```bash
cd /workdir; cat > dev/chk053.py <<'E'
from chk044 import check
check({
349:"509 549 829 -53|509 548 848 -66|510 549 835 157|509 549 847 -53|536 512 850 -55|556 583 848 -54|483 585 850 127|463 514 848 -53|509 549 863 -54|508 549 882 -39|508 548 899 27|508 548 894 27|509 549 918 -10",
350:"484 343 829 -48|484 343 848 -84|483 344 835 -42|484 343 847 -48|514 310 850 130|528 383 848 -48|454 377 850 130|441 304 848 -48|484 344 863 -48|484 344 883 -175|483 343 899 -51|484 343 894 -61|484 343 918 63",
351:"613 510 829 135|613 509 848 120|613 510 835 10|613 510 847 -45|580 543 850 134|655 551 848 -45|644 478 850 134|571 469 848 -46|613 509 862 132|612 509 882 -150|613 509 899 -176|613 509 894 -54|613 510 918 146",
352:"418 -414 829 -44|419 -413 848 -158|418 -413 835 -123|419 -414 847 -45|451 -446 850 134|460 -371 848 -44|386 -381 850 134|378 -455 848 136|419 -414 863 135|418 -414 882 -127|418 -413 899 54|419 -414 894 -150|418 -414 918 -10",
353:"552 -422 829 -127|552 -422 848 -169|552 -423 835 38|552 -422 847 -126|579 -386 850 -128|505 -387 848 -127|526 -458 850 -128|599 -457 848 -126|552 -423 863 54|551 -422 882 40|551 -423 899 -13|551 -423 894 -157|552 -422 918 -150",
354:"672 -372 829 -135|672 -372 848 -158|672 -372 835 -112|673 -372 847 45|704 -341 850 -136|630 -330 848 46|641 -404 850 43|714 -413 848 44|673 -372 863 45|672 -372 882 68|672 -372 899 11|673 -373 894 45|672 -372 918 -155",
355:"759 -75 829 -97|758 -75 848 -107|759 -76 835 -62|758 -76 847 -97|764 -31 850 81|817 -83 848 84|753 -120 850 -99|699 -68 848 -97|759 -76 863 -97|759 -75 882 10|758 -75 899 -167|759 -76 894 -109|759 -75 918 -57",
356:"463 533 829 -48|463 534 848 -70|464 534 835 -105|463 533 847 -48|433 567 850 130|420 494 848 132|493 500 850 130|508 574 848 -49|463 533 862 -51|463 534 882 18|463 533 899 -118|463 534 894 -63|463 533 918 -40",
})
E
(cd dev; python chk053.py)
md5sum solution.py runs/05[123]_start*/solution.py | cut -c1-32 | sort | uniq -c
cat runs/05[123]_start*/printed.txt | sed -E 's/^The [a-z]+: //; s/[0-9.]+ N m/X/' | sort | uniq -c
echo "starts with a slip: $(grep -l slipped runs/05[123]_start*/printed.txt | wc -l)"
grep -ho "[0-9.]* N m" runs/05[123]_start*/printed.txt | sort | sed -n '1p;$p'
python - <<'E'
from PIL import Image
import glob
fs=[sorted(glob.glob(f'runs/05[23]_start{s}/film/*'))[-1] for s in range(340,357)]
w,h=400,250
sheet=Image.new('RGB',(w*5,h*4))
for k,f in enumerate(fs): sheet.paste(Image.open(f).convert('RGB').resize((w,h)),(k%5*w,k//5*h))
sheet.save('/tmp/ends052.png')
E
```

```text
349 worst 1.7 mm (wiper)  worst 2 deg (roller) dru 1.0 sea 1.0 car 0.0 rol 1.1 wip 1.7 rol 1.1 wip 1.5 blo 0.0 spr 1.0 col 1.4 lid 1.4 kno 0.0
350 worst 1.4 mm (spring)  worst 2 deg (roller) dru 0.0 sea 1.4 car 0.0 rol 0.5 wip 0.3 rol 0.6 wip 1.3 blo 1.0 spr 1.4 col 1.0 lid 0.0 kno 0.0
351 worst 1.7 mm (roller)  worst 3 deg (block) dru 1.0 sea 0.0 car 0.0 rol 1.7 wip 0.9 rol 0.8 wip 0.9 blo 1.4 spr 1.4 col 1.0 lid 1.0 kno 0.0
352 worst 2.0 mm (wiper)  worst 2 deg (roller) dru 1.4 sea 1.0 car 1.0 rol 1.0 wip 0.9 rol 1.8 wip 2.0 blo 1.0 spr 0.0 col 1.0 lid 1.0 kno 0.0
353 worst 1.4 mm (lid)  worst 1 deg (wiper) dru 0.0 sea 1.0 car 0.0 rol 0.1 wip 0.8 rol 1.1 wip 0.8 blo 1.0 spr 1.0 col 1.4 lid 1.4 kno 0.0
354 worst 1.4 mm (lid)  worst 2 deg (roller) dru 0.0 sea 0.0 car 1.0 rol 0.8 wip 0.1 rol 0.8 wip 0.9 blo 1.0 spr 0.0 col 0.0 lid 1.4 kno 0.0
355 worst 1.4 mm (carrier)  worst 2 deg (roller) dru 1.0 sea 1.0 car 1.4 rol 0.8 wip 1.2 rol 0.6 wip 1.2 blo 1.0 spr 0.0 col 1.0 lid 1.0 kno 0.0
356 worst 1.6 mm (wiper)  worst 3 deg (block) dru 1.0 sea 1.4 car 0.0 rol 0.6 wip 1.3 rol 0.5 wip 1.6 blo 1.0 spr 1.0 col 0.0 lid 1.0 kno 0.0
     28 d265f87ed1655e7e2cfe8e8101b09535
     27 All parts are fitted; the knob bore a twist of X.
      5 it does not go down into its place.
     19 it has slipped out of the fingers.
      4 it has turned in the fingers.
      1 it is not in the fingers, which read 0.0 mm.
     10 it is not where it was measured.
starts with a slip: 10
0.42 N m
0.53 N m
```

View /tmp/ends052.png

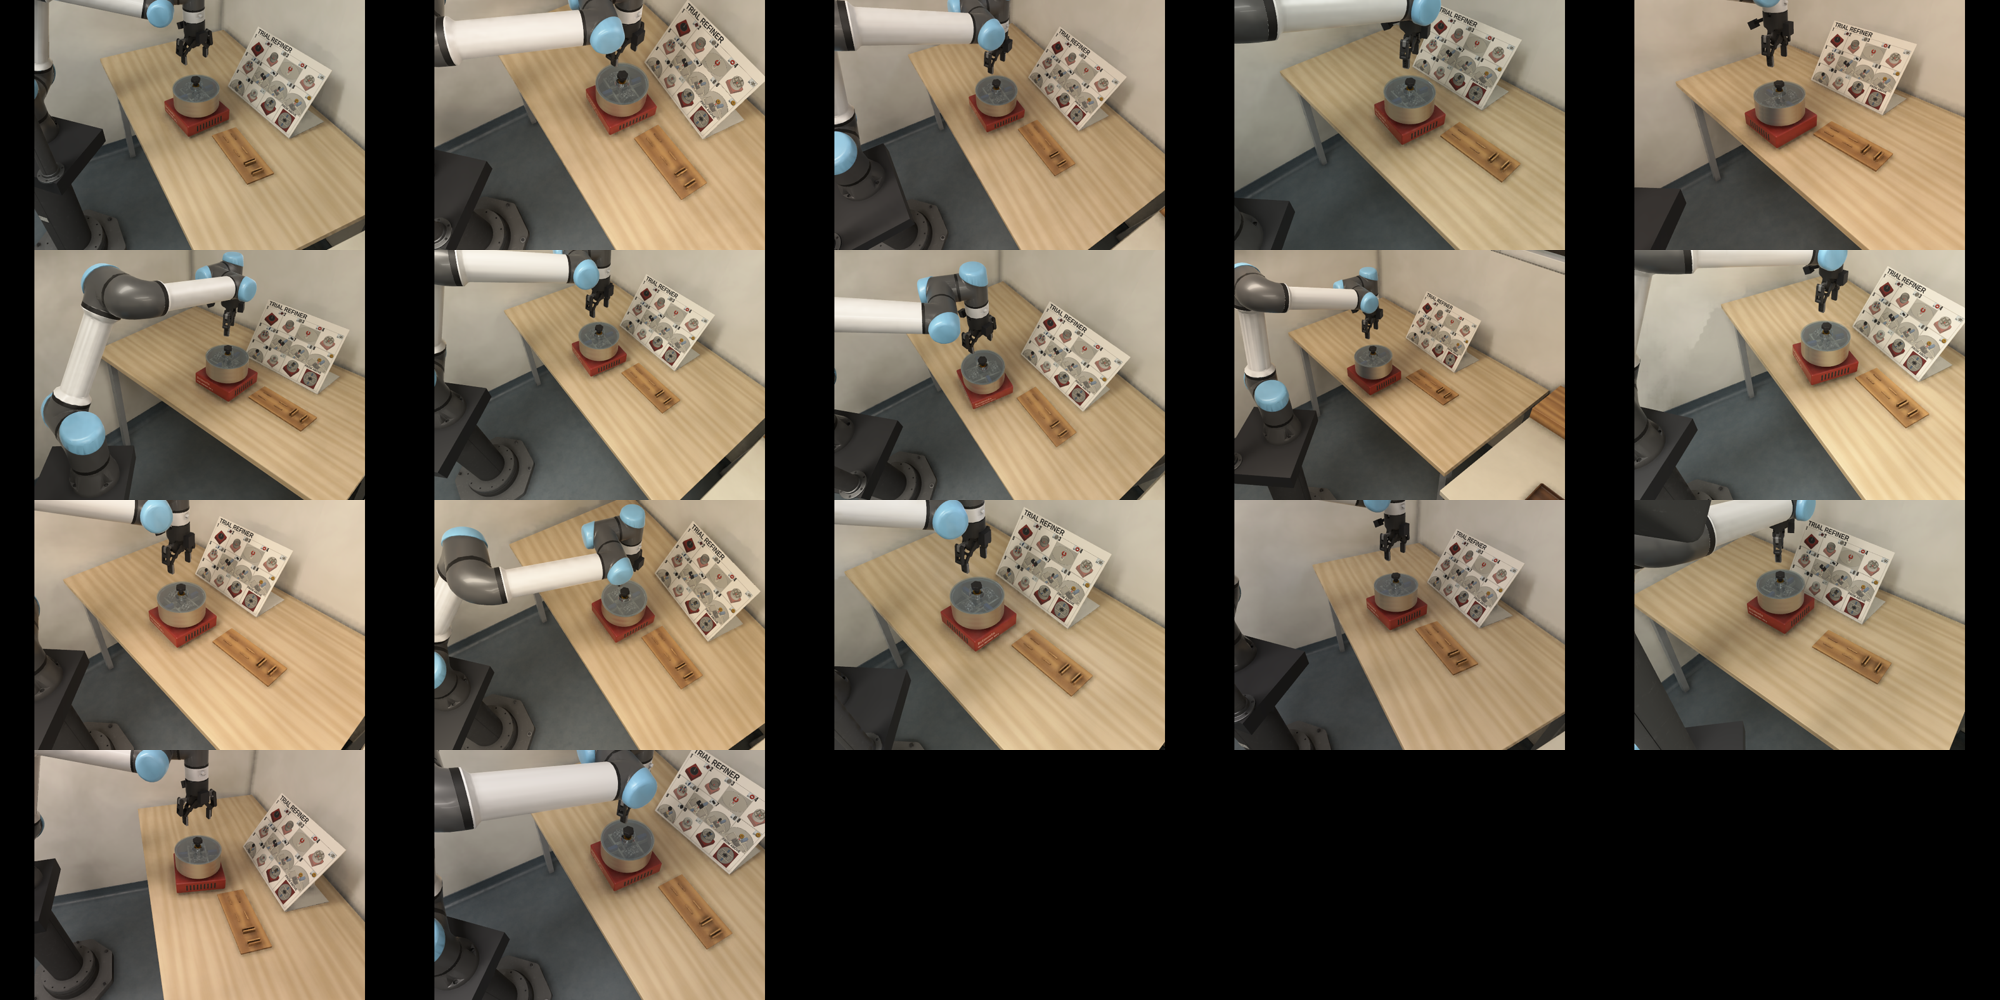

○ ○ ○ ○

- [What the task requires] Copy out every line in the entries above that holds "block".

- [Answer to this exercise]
351 worst 1.7 mm (roller)  worst 3 deg (block) dru 1.0 sea 0.0 car 0.0 rol 1.7 wip 0.9 rol 0.8 wip 0.9 blo 1.4 spr 1.4 col 1.0 lid 1.0 kno 0.0
356 worst 1.6 mm (wiper)  worst 3 deg (block) dru 1.0 sea 1.4 car 0.0 rol 0.6 wip 1.3 rol 0.5 wip 1.6 blo 1.0 spr 1.0 col 0.0 lid 1.0 kno 0.0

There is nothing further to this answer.